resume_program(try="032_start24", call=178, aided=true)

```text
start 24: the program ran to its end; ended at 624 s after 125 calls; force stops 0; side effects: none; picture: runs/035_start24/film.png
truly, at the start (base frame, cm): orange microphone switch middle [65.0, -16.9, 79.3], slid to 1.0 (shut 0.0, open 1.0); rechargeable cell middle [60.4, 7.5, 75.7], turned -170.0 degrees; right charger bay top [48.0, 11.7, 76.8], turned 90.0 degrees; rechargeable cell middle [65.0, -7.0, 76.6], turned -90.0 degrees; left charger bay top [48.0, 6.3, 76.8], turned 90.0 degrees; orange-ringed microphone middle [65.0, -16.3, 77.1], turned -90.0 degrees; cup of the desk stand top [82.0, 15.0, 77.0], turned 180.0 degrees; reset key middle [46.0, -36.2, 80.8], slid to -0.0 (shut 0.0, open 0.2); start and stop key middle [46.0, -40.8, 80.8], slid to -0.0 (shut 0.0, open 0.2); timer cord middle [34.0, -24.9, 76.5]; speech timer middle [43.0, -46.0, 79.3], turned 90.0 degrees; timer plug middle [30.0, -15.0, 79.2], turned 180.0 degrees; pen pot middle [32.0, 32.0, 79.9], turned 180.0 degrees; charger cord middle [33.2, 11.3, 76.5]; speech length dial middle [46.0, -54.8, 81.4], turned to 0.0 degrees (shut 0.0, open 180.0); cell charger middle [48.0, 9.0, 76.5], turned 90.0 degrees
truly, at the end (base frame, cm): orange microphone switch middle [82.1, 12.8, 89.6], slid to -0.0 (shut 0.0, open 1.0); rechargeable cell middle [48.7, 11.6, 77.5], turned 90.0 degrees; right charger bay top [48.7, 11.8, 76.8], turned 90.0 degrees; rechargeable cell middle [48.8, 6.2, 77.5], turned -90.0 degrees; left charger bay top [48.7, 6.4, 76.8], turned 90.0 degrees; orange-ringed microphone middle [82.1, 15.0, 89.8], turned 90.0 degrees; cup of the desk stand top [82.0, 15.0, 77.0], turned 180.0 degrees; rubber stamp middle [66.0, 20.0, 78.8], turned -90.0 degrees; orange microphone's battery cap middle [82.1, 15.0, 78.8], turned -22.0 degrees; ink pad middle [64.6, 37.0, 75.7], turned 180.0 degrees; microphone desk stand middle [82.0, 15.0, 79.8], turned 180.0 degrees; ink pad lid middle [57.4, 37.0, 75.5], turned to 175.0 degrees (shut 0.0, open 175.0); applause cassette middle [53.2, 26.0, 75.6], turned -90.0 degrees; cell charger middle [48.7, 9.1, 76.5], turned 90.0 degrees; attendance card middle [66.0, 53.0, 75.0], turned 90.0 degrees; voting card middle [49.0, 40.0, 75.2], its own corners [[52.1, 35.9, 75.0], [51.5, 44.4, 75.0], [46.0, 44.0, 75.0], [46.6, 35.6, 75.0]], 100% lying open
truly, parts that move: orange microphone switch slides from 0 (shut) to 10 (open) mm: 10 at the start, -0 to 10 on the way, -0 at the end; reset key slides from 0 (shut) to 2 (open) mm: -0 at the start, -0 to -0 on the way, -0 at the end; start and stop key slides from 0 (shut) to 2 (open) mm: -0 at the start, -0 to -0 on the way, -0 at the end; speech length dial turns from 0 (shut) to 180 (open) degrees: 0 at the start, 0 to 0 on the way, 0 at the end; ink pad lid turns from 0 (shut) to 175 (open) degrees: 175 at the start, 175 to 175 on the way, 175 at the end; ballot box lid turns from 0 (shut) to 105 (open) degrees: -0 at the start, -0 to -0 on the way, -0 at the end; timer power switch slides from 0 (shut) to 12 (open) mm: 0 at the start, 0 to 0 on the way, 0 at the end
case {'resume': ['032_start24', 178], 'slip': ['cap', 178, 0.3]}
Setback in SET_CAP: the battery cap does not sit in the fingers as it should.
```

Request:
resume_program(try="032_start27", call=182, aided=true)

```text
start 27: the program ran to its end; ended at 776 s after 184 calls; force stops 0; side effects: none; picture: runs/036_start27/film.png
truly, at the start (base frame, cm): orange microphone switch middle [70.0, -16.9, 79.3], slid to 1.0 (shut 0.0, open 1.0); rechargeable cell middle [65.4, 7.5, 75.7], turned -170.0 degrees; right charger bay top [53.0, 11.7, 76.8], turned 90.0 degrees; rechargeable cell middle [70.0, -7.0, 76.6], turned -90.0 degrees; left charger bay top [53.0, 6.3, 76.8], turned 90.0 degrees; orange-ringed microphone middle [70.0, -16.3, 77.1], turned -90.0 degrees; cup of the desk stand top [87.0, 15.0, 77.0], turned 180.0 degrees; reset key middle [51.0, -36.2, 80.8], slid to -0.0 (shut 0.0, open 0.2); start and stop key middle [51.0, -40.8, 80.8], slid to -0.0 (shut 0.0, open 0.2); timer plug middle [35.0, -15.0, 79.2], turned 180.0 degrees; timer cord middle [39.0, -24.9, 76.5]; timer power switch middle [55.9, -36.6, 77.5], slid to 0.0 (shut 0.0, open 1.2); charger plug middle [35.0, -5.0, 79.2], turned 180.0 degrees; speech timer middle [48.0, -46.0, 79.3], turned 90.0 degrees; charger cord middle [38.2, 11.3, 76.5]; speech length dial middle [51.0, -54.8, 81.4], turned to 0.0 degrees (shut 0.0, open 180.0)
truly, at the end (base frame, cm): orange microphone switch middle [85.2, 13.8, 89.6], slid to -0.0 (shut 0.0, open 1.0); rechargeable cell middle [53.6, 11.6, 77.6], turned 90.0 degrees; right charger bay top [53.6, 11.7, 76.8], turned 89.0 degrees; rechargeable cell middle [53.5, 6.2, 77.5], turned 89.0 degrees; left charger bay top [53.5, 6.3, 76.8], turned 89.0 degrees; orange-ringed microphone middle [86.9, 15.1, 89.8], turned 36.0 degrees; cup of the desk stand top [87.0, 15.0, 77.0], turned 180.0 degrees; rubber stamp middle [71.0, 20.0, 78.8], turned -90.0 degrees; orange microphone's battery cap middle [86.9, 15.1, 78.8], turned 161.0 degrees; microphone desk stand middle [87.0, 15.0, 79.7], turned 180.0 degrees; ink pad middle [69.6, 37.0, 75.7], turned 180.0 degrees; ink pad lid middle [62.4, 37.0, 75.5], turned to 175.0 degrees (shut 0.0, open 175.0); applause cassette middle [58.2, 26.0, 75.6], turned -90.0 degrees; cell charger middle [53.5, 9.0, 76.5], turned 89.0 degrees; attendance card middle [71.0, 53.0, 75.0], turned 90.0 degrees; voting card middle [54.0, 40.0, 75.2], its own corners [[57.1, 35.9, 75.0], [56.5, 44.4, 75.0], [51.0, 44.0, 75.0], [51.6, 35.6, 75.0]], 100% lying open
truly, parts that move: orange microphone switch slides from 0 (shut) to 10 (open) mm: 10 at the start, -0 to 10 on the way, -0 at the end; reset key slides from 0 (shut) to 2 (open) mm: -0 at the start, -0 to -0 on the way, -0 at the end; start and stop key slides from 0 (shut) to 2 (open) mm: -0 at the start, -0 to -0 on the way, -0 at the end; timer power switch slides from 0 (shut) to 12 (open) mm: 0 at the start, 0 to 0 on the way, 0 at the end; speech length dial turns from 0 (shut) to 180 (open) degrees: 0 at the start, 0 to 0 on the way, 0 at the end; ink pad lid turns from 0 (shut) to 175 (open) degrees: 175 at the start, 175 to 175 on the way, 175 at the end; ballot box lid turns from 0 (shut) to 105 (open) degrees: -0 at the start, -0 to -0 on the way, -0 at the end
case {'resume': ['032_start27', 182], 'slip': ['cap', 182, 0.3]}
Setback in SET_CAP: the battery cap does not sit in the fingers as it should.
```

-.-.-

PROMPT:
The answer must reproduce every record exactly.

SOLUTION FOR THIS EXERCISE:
resume_program(try="032_start24", call=178, aided=true)

```text
start 24: the program ran to its end; ended at 624 s after 125 calls; force stops 0; side effects: none; picture: runs/035_start24/film.png
truly, at the start (base frame, cm): orange microphone switch middle [65.0, -16.9, 79.3], slid to 1.0 (shut 0.0, open 1.0); rechargeable cell middle [60.4, 7.5, 75.7], turned -170.0 degrees; right charger bay top [48.0, 11.7, 76.8], turned 90.0 degrees; rechargeable cell middle [65.0, -7.0, 76.6], turned -90.0 degrees; left charger bay top [48.0, 6.3, 76.8], turned 90.0 degrees; orange-ringed microphone middle [65.0, -16.3, 77.1], turned -90.0 degrees; cup of the desk stand top [82.0, 15.0, 77.0], turned 180.0 degrees; reset key middle [46.0, -36.2, 80.8], slid to -0.0 (shut 0.0, open 0.2); start and stop key middle [46.0, -40.8, 80.8], slid to -0.0 (shut 0.0, open 0.2); timer cord middle [34.0, -24.9, 76.5]; speech timer middle [43.0, -46.0, 79.3], turned 90.0 degrees; timer plug middle [30.0, -15.0, 79.2], turned 180.0 degrees; pen pot middle [32.0, 32.0, 79.9], turned 180.0 degrees; charger cord middle [33.2, 11.3, 76.5]; speech length dial middle [46.0, -54.8, 81.4], turned to 0.0 degrees (shut 0.0, open 180.0); cell charger middle [48.0, 9.0, 76.5], turned 90.0 degrees
truly, at the end (base frame, cm): orange microphone switch middle [82.1, 12.8, 89.6], slid to -0.0 (shut 0.0, open 1.0); rechargeable cell middle [48.7, 11.6, 77.5], turned 90.0 degrees; right charger bay top [48.7, 11.8, 76.8], turned 90.0 degrees; rechargeable cell middle [48.8, 6.2, 77.5], turned -90.0 degrees; left charger bay top [48.7, 6.4, 76.8], turned 90.0 degrees; orange-ringed microphone middle [82.1, 15.0, 89.8], turned 90.0 degrees; cup of the desk stand top [82.0, 15.0, 77.0], turned 180.0 degrees; rubber stamp middle [66.0, 20.0, 78.8], turned -90.0 degrees; orange microphone's battery cap middle [82.1, 15.0, 78.8], turned -22.0 degrees; ink pad middle [64.6, 37.0, 75.7], turned 180.0 degrees; microphone desk stand middle [82.0, 15.0, 79.8], turned 180.0 degrees; ink pad lid middle [57.4, 37.0, 75.5], turned to 175.0 degrees (shut 0.0, open 175.0); applause cassette middle [53.2, 26.0, 75.6], turned -90.0 degrees; cell charger middle [48.7, 9.1, 76.5], turned 90.0 degrees; attendance card middle [66.0, 53.0, 75.0], turned 90.0 degrees; voting card middle [49.0, 40.0, 75.2], its own corners [[52.1, 35.9, 75.0], [51.5, 44.4, 75.0], [46.0, 44.0, 75.0], [46.6, 35.6, 75.0]], 100% lying open
truly, parts that move: orange microphone switch slides from 0 (shut) to 10 (open) mm: 10 at the start, -0 to 10 on the way, -0 at the end; reset key slides from 0 (shut) to 2 (open) mm: -0 at the start, -0 to -0 on the way, -0 at the end; start and stop key slides from 0 (shut) to 2 (open) mm: -0 at the start, -0 to -0 on the way, -0 at the end; speech length dial turns from 0 (shut) to 180 (open) degrees: 0 at the start, 0 to 0 on the way, 0 at the end; ink pad lid turns from 0 (shut) to 175 (open) degrees: 175 at the start, 175 to 175 on the way, 175 at the end; ballot box lid turns from 0 (shut) to 105 (open) degrees: -0 at the start, -0 to -0 on the way, -0 at the end; timer power switch slides from 0 (shut) to 12 (open) mm: 0 at the start, 0 to 0 on the way, 0 at the end
case {'resume': ['032_start24', 178], 'slip': ['cap', 178, 0.3]}
Setback in SET_CAP: the battery cap does not sit in the fingers as it should.
```

Request:
resume_program(try="032_start27", call=182, aided=true)

```text
start 27: the program ran to its end; ended at 776 s after 184 calls; force stops 0; side effects: none; picture: runs/036_start27/film.png
truly, at the start (base frame, cm): orange microphone switch middle [70.0, -16.9, 79.3], slid to 1.0 (shut 0.0, open 1.0); rechargeable cell middle [65.4, 7.5, 75.7], turned -170.0 degrees; right charger bay top [53.0, 11.7, 76.8], turned 90.0 degrees; rechargeable cell middle [70.0, -7.0, 76.6], turned -90.0 degrees; left charger bay top [53.0, 6.3, 76.8], turned 90.0 degrees; orange-ringed microphone middle [70.0, -16.3, 77.1], turned -90.0 degrees; cup of the desk stand top [87.0, 15.0, 77.0], turned 180.0 degrees; reset key middle [51.0, -36.2, 80.8], slid to -0.0 (shut 0.0, open 0.2); start and stop key middle [51.0, -40.8, 80.8], slid to -0.0 (shut 0.0, open 0.2); timer plug middle [35.0, -15.0, 79.2], turned 180.0 degrees; timer cord middle [39.0, -24.9, 76.5]; timer power switch middle [55.9, -36.6, 77.5], slid to 0.0 (shut 0.0, open 1.2); charger plug middle [35.0, -5.0, 79.2], turned 180.0 degrees; speech timer middle [48.0, -46.0, 79.3], turned 90.0 degrees; charger cord middle [38.2, 11.3, 76.5]; speech length dial middle [51.0, -54.8, 81.4], turned to 0.0 degrees (shut 0.0, open 180.0)
truly, at the end (base frame, cm): orange microphone switch middle [85.2, 13.8, 89.6], slid to -0.0 (shut 0.0, open 1.0); rechargeable cell middle [53.6, 11.6, 77.6], turned 90.0 degrees; right charger bay top [53.6, 11.7, 76.8], turned 89.0 degrees; rechargeable cell middle [53.5, 6.2, 77.5], turned 89.0 degrees; left charger bay top [53.5, 6.3, 76.8], turned 89.0 degrees; orange-ringed microphone middle [86.9, 15.1, 89.8], turned 36.0 degrees; cup of the desk stand top [87.0, 15.0, 77.0], turned 180.0 degrees; rubber stamp middle [71.0, 20.0, 78.8], turned -90.0 degrees; orange microphone's battery cap middle [86.9, 15.1, 78.8], turned 161.0 degrees; microphone desk stand middle [87.0, 15.0, 79.7], turned 180.0 degrees; ink pad middle [69.6, 37.0, 75.7], turned 180.0 degrees; ink pad lid middle [62.4, 37.0, 75.5], turned to 175.0 degrees (shut 0.0, open 175.0); applause cassette middle [58.2, 26.0, 75.6], turned -90.0 degrees; cell charger middle [53.5, 9.0, 76.5], turned 89.0 degrees; attendance card middle [71.0, 53.0, 75.0], turned 90.0 degrees; voting card middle [54.0, 40.0, 75.2], its own corners [[57.1, 35.9, 75.0], [56.5, 44.4, 75.0], [51.0, 44.0, 75.0], [51.6, 35.6, 75.0]], 100% lying open
truly, parts that move: orange microphone switch slides from 0 (shut) to 10 (open) mm: 10 at the start, -0 to 10 on the way, -0 at the end; reset key slides from 0 (shut) to 2 (open) mm: -0 at the start, -0 to -0 on the way, -0 at the end; start and stop key slides from 0 (shut) to 2 (open) mm: -0 at the start, -0 to -0 on the way, -0 at the end; timer power switch slides from 0 (shut) to 12 (open) mm: 0 at the start, 0 to 0 on the way, 0 at the end; speech length dial turns from 0 (shut) to 180 (open) degrees: 0 at the start, 0 to 0 on the way, 0 at the end; ink pad lid turns from 0 (shut) to 175 (open) degrees: 175 at the start, 175 to 175 on the way, 175 at the end; ballot box lid turns from 0 (shut) to 105 (open) degrees: -0 at the start, -0 to -0 on the way, -0 at the end
case {'resume': ['032_start27', 182], 'slip': ['cap', 182, 0.3]}
Setback in SET_CAP: the battery cap does not sit in the fingers as it should.
```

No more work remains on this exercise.